Well, I think the most important thing by far is to work, through collective action, to transform what we think of as realistic changes in the global South. This follows from my criticism of how World Bank poverty estimates speak volumes about how incredibly low we set the bar for what we consider to be acceptable living standards for people in the global South. To be more specific, I think that it’s important to insist that economic policies that basically say that countries and workers in the global South should be content with obtaining a position in global value chains that allow for some very incremental and ultimately very limited progress up the poverty ladder are way past their sell-by dates, and need to be discarded. I also think it’s necessary to insist that middle-income countries can do far more to expand necessary social protection for the working poor and for vulnerable citizens, and that this will be a driving force in any substantial attempt to root out poverty.

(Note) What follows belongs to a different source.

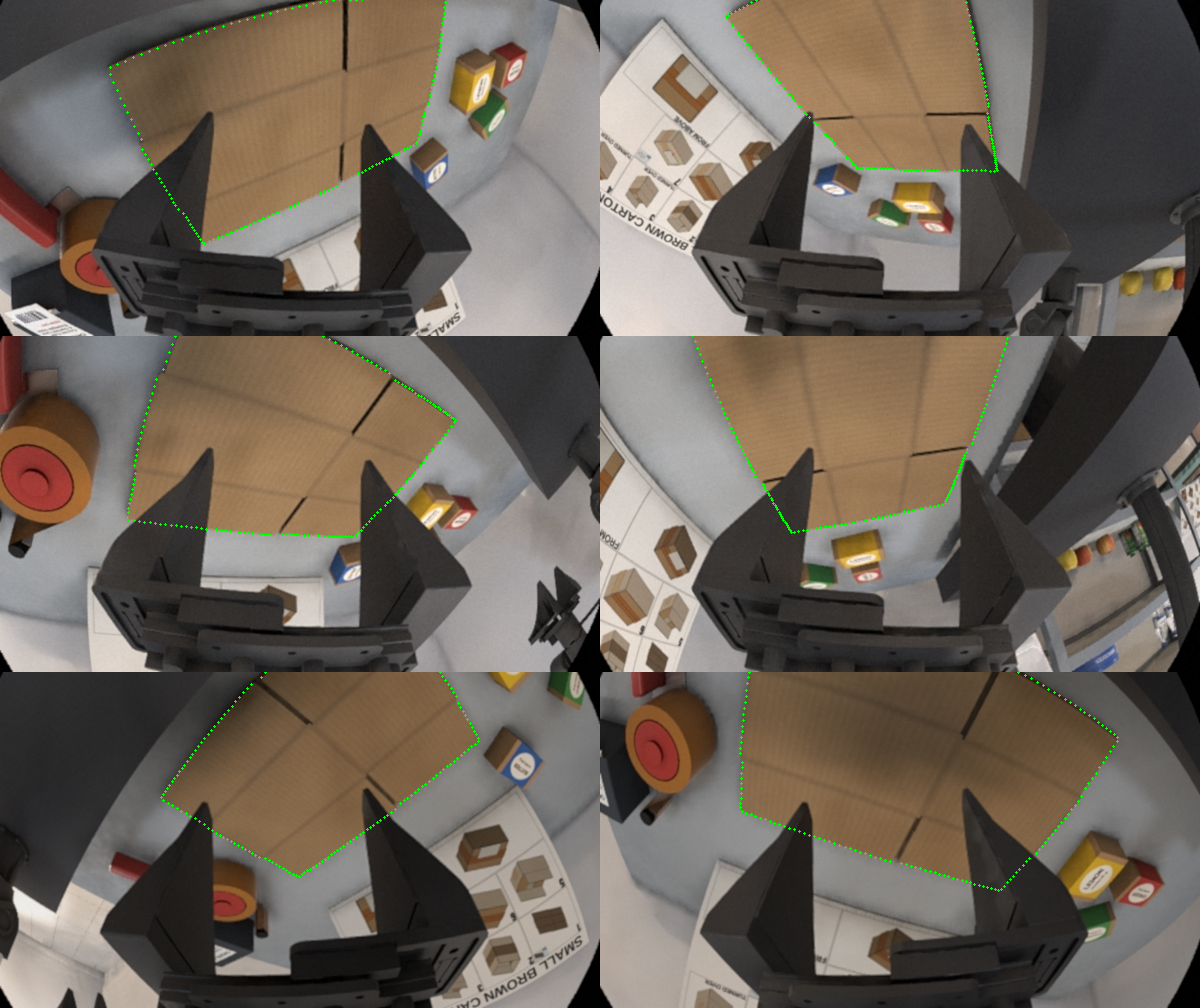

But to do so, we need to understand something very fundamental, which is that changes such as these will not result from those currently in power making the “correct” choices on the basis of shared moral concerns and neutral expertise. Rather, changes such as these will result from struggles that have to be waged and won against vested interests. This is one thing that the post-pandemic world shares with the pre-pandemic world, namely that human development can only happen if we break with neoliberal capitalism, which is something that by necessity means going up against the determined opposition of those that profit from this system.